The UNESCO World Heritage city of Vigan, Ilocos Sur, offers a glimpse of the Philippines’ colonial past. This is evident in the mixture of European and Asian architecture of the ancestral houses, churches and other structures that are well-preserved around the city. We travel here via a flight to Laoag, then a 2 hour bus ride south to Vigan, but make a quick stop to view historic Paoay Church.
Paoay Church is a UNESCO world heritage site famous for its oriental-gothic-baroque architecture, and construction that dates back to 1694. The bell tower also has historical significance as it served as a lookout point for the Filipino guerillas called Katipuneros guarding against the Japanese forces. The thick walls and buttresses that were constructed to withstand the earthquakes that frequently shake the country, are quite impressive!
Two hours south along the seaside highway we arrive in Vigan. Established in the 16th century, Vigan is the best-preserved example of a planned Spanish colonial town in Asia. Its architecture reflects the coming together of cultural elements from elsewhere in the Philippines, from China and from Europe, resulting in a culture and town-scape that have no parallel anywhere in East and South-East Asia.
The town is located in the delta of the Abra River, off the coastal plain of the China Sea, close to the north-east tip of the island of Luzon.
We will be here for two days, exploring and photographing the town.

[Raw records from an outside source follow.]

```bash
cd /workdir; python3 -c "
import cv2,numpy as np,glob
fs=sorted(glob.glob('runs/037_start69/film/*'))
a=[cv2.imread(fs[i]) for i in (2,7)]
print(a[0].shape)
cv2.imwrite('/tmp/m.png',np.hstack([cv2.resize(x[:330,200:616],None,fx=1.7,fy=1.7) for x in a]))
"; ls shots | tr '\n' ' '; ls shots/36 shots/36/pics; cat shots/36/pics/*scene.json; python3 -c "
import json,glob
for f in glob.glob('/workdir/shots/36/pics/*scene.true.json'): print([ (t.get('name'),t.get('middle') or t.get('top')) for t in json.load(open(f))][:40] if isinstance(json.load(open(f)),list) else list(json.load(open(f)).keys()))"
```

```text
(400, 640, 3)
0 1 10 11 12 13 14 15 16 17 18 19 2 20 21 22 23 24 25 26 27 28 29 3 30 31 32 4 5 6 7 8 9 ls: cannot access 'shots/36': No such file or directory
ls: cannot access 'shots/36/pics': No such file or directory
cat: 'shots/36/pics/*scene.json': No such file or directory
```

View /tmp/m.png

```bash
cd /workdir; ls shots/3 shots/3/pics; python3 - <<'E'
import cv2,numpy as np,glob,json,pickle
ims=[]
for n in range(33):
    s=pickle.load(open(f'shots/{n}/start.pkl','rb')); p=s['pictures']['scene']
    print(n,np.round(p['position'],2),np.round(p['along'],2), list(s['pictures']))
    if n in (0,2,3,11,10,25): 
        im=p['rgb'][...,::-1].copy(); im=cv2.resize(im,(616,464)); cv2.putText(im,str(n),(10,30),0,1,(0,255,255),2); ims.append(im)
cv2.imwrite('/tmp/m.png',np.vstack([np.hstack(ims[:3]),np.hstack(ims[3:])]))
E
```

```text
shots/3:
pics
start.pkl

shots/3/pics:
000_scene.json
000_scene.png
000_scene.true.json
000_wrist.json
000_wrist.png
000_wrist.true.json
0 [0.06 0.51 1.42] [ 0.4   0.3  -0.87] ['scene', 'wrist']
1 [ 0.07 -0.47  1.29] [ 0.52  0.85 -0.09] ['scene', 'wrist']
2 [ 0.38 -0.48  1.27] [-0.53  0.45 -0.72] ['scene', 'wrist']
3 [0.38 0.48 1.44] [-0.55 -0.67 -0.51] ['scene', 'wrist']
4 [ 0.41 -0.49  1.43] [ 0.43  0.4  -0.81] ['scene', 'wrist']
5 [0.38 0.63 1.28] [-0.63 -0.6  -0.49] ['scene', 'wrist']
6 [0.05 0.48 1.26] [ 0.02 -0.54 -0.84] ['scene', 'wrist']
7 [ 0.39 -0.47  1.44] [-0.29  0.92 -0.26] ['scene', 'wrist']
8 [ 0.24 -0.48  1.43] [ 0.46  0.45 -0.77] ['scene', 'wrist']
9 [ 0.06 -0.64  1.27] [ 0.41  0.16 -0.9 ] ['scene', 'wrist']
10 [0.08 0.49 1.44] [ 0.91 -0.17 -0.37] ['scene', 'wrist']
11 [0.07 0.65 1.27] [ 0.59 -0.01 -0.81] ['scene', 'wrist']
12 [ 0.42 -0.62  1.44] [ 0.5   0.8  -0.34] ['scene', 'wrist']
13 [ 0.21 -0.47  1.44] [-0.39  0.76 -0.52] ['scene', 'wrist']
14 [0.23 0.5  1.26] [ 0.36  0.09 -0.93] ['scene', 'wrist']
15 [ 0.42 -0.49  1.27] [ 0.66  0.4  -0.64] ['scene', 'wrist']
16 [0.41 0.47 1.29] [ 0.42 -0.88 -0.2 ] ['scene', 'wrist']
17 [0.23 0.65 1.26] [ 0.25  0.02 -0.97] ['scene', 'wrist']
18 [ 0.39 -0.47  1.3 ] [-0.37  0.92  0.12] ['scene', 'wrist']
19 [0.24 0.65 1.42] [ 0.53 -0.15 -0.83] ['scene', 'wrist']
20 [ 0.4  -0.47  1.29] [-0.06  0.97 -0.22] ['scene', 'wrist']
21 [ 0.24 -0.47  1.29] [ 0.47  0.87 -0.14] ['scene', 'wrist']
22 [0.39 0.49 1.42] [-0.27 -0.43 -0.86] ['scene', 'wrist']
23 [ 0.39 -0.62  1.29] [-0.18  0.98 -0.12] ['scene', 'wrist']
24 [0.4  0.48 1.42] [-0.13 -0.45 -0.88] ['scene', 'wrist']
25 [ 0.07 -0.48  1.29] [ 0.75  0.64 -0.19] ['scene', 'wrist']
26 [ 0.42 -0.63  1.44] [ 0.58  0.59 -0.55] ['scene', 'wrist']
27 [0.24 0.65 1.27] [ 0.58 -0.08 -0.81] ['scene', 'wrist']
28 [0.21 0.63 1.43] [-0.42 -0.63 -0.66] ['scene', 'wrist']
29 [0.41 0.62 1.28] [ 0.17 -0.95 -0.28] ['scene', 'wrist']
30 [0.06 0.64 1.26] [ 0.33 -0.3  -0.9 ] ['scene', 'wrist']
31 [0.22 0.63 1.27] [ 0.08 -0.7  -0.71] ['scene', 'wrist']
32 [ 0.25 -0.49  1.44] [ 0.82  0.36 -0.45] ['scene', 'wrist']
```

One of the unique features here is the use of the Kalesa. This was one of the modes of transportation introduced in the Philippines in the 18th century by the Spanish that only nobles and high ranked officials could afford. The Kalesa driver is commonly called as “Cochero” or “Kutsero”. When “Cochero” direct the horse to turn right he says “mano” and he says “silla” to direct the horse to turn left.
As if on cue, shortly after our arrival in Vigan, a brief rain shower provided a fantastic reflective sheen to the cobblestone streets. After taking cover under awnings temporarily until the rain let up, we emerged and began photographing the activity on historic Crisologo Street.
Along the historic streets of Vigan one can see the local style wooden houses, which are gently decaying here in town and in the villages all along the coasts of north-west Luzon. The woodwork is usually weather-worn to a soft grey color, and around the eaves and windows is often carved. The windows have sliding trellised shutters set with small square panes of capiz shell instead of glass, which makes them look as if they have been whitewashed on the inside. I always encourage my tour guests to look up and see if they can catch someone looking down onto the streets. In this respect, Vigan always reminds me a little bit of Cuba’s Havana Vieja.
Apart from Vigan’s historic and beautiful cobblestone streets and Calesas, the city is famous for Burnay Pottery: Jars made from Vigan are much sought-after by foreign and local visitors. This earthenware is called burnay. The industry that has grown from the making of burnay dates back to pre-colonial times when immigrants from China came to settle in Vigan. They practiced the craft of making earthenware using the grade A clay that was found in plentiful in the Western area of Vigan.
Nowadays, people buy them mostly to serve as decorations inside their homes and gardens. Miniature versions of the jars are also made in abundance because they have become a favorite souvenir item of foreign and local tourists.
The making of burnay is done with just the use of the potter’s skillful hands and use of pottery wheel and kiln. Fine sand is used to temper the clay, which, once fashioned into the desired shape, is placed inside high-temperature ground kilns made from brick and clay. Compared to terracotta, people say that the burnay is hardier.
Its earlier uses were for tea-drinking, and as container for salt, brown sugar, water, local wine (basi) and bagoong (fermented fish). It is even said that basi and bagoong taste much better when stored inside burnays.